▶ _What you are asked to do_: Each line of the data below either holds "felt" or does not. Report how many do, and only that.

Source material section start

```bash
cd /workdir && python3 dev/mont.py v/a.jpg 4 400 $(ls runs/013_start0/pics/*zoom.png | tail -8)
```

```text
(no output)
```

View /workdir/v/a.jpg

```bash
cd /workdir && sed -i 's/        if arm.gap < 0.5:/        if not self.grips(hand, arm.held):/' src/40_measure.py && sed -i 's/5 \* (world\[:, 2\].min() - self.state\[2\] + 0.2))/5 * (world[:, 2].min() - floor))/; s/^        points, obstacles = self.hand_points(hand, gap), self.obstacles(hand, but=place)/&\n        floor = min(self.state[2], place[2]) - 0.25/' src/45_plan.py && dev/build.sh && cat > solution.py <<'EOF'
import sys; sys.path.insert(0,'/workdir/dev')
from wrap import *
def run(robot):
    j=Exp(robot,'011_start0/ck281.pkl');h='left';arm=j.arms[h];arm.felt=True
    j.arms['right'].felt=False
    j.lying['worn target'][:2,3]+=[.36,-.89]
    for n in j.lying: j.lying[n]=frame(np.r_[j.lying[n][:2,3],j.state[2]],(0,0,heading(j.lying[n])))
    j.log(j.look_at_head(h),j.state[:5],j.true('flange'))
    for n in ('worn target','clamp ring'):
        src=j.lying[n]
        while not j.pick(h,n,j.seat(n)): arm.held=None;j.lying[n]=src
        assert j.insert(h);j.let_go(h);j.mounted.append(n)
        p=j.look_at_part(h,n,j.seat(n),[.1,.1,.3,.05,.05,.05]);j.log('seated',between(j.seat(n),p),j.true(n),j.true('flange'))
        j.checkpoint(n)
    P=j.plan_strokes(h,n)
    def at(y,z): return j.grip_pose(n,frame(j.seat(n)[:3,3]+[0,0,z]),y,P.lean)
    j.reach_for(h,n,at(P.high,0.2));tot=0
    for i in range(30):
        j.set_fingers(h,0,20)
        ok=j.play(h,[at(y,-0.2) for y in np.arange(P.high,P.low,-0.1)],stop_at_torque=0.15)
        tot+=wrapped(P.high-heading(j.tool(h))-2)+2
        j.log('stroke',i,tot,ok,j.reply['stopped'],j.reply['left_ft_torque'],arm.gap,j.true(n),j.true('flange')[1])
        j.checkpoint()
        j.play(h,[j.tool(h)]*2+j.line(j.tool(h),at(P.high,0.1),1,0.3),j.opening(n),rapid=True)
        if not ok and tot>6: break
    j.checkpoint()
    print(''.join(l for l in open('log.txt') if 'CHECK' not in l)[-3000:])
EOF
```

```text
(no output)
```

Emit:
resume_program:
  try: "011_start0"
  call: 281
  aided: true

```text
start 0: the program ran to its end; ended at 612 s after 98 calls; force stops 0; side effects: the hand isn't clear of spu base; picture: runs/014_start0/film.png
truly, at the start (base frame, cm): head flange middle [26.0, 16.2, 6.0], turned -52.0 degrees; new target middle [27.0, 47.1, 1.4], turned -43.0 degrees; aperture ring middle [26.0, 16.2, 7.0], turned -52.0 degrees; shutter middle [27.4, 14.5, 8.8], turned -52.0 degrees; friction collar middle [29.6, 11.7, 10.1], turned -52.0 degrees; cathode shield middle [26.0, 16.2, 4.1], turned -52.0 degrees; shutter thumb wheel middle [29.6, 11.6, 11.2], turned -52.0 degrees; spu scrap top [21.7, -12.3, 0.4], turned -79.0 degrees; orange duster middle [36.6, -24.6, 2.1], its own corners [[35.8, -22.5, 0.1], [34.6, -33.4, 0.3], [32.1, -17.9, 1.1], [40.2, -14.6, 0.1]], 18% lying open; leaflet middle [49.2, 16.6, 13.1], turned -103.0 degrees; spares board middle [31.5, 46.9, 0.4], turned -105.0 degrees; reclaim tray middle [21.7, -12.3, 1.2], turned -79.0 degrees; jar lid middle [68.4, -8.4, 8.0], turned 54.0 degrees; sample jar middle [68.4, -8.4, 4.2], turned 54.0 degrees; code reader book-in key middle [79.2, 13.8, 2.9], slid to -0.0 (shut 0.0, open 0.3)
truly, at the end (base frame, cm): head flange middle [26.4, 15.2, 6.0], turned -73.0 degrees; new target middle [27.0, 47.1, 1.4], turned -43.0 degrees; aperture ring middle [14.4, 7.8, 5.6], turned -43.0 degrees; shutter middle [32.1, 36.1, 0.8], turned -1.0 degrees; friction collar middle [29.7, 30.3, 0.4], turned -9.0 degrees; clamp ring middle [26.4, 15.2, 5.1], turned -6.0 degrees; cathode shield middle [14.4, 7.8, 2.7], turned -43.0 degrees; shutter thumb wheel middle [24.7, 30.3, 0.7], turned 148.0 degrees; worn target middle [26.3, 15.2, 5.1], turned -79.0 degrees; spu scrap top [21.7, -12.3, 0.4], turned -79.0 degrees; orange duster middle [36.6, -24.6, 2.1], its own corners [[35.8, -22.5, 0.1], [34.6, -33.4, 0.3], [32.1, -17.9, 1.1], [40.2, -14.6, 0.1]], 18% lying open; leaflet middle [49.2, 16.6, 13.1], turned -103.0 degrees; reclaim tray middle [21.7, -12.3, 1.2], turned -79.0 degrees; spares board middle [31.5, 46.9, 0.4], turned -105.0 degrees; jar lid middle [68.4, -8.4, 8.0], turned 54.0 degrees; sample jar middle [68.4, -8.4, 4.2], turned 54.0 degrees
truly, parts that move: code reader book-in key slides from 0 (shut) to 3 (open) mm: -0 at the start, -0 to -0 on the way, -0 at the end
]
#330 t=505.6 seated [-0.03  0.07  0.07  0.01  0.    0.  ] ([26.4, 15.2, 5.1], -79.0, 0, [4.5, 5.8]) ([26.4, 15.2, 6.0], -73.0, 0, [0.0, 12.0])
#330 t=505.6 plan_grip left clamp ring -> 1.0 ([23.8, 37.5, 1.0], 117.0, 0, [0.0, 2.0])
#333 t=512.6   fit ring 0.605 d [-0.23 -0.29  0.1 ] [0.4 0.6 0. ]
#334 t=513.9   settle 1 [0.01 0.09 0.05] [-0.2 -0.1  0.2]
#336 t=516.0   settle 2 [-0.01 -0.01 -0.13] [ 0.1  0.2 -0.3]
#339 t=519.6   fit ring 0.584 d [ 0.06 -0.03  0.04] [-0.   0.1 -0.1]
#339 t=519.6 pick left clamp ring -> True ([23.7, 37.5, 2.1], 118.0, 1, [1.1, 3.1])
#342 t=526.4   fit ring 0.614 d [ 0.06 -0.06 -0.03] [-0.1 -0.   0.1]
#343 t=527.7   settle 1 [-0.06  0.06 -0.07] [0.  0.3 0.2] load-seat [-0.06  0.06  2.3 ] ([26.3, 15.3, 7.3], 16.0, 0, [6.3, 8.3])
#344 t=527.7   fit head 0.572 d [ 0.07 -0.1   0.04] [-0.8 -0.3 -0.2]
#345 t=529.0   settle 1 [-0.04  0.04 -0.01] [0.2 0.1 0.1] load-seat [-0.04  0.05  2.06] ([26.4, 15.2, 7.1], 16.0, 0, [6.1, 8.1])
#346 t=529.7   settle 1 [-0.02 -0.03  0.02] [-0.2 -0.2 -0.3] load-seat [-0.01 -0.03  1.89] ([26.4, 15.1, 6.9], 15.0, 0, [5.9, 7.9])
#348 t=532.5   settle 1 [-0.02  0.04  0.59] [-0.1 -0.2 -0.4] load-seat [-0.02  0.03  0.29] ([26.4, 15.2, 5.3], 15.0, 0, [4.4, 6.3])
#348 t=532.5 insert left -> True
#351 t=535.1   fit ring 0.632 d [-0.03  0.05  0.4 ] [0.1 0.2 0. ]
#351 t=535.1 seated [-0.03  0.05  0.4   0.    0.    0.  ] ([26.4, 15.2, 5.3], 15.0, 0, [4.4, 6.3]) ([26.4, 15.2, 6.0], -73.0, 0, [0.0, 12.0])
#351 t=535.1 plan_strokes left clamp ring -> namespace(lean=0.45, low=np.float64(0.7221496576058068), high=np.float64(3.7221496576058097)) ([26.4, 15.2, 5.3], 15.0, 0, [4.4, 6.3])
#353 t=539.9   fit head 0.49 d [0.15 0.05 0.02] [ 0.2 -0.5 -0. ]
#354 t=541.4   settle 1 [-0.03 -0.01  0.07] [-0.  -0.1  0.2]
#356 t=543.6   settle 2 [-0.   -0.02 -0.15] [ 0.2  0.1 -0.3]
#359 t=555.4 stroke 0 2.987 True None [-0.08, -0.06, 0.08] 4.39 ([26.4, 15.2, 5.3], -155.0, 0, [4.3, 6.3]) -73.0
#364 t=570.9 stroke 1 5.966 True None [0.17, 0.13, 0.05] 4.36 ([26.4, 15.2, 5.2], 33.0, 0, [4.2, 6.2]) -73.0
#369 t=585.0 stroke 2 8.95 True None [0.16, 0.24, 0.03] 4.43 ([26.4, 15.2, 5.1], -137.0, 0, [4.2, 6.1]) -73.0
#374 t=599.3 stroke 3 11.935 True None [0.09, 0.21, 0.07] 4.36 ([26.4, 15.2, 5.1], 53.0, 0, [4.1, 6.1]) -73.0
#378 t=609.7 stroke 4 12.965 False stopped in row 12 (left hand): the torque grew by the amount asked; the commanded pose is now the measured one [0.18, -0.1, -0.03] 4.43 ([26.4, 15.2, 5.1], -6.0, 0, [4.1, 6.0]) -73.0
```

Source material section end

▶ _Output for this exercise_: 2